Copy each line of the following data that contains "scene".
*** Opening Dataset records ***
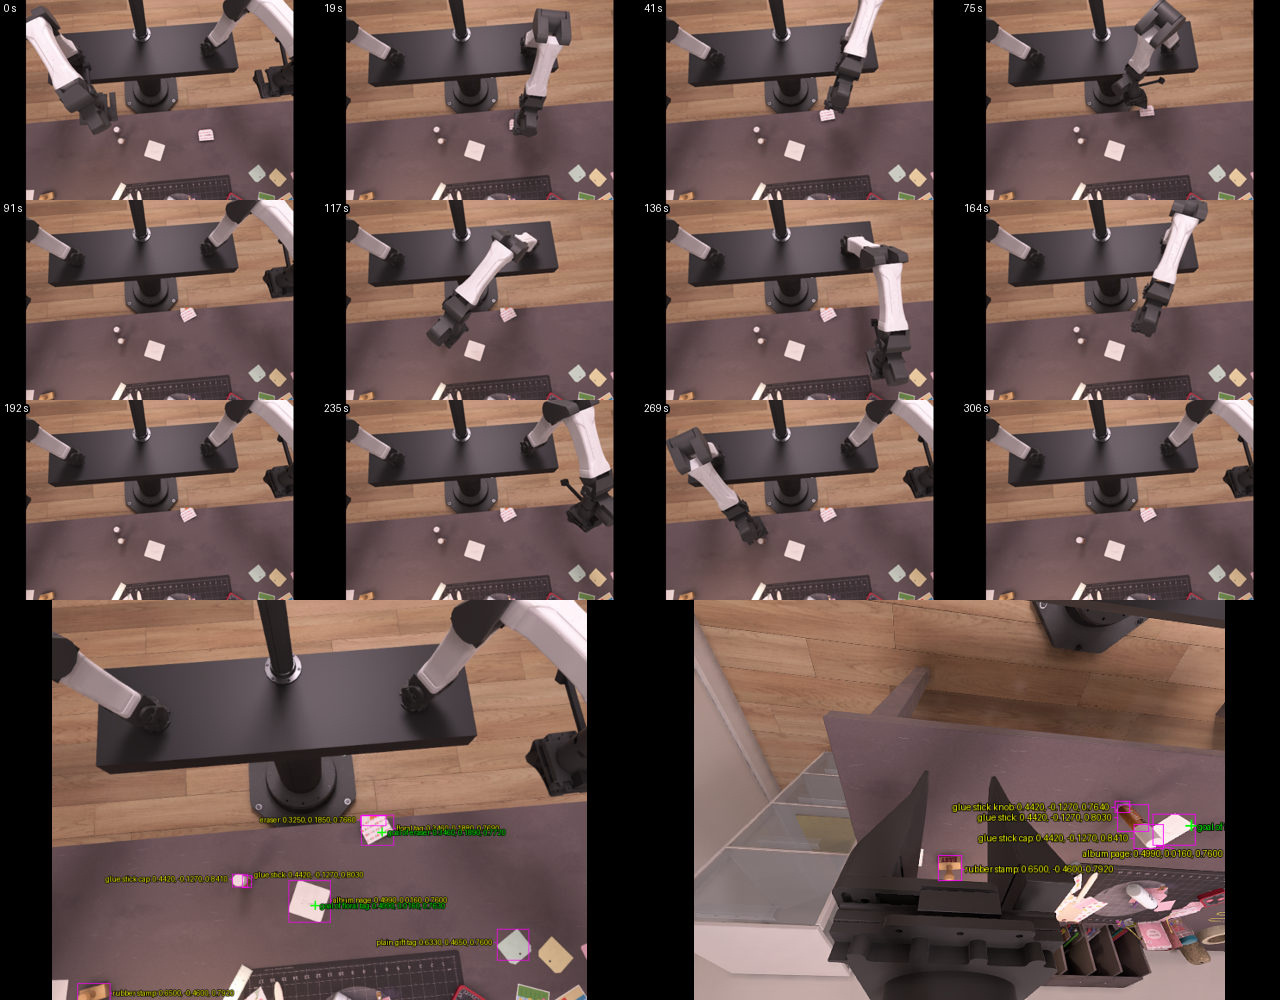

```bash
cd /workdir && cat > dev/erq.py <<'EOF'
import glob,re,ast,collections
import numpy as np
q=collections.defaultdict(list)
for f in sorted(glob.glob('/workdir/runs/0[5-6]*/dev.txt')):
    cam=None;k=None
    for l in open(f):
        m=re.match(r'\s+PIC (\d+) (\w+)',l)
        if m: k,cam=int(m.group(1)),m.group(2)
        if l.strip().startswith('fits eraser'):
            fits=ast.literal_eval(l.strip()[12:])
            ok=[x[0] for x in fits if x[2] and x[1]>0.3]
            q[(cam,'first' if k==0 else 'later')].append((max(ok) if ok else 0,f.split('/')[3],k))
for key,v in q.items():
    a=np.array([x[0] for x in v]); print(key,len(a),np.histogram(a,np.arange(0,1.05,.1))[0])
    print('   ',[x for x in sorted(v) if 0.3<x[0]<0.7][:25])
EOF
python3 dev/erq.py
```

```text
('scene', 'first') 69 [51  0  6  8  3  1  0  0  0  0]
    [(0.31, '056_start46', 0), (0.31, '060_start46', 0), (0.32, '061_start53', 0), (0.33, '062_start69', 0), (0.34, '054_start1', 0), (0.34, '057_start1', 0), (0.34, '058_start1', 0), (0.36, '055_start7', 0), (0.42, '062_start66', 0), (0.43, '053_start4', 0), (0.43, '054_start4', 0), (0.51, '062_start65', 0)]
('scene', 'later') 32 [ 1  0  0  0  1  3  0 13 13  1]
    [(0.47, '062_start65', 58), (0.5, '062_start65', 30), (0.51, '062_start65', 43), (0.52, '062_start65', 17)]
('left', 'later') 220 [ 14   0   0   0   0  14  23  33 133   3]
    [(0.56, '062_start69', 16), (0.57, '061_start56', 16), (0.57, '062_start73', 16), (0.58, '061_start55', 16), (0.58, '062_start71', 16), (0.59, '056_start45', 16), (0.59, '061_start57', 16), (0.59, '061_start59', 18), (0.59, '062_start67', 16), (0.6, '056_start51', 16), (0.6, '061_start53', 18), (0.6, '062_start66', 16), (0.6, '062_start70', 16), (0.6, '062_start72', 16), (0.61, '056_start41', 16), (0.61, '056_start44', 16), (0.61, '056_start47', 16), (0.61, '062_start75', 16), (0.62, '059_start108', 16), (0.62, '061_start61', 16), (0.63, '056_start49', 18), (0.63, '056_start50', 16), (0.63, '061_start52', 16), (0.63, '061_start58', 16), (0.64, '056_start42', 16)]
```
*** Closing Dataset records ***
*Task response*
('scene', 'first') 69 [51  0  6  8  3  1  0  0  0  0]
('scene', 'later') 32 [ 1  0  0  0  1  3  0 13 13  1]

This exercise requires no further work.